The smile broke through to Ian’s face.

“Aye, your mother will ha’ told ye, I suppose. And she did know him, for all she was a Sassenach. But then, she was always…special, your mother.”

“Yes.” She hesitated for a moment, wanting to hear more about the topic of Laoghaire, but unsure how to ask. Before she could think of something, he stood, brushed down his kilt, and started down the track, forcing her to rise and follow.

“What’s a fetch, Uncle Ian?” she asked the back of his head. Preoccupied with the difficulties of descent, he didn’t turn, but she saw him lurch slightly, wooden leg sinking into the loose earth. At the bottom of the hill he waited for her, leaning on his stick.

“You’ll be thinking of what Laoghaire said?” he asked. Without waiting for her nod, he turned and began making his way along the bottom of the hill, toward the small stream that flowed down through the rocks.
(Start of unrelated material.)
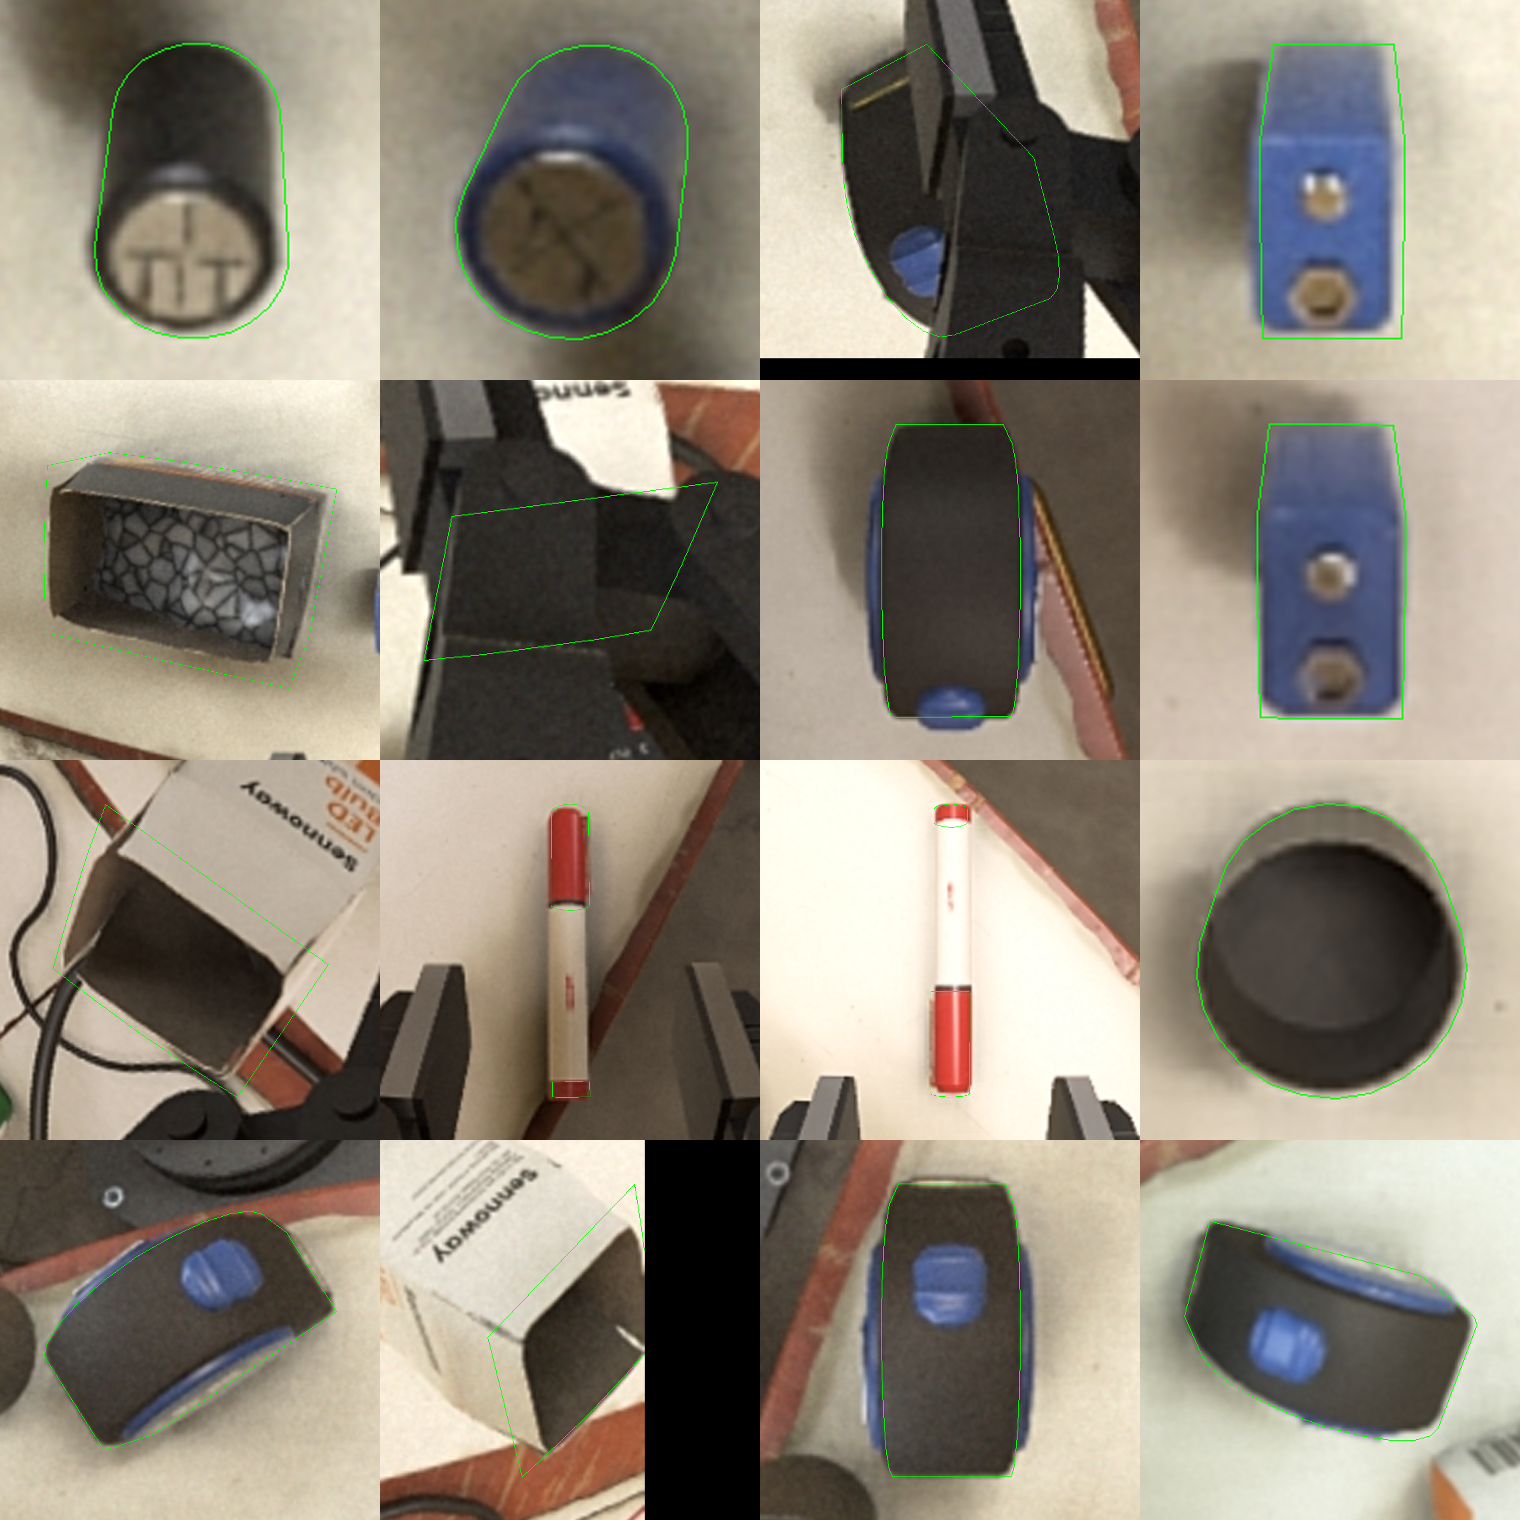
“A fetch is the sight of a person, when the person himself is far awa’,” he said. “Sometimes it will be a person that’s died, far from home. It’s ill luck to see one, but worse luck to meet your own—for if you do, ye die.”

It was the absolute matter-of-factness of his tone that made a shiver run down her spine.

“I hope I don’t,” she said. “But she said—Laoghaire—” She stumbled on the name.

“L’heery,” Ian corrected. “Aye, well. It was at her wedding to Jamie that Jenny saw your mother’s fetch, that’s true. She kent then that it was a bad match, but it was too late to be undone.”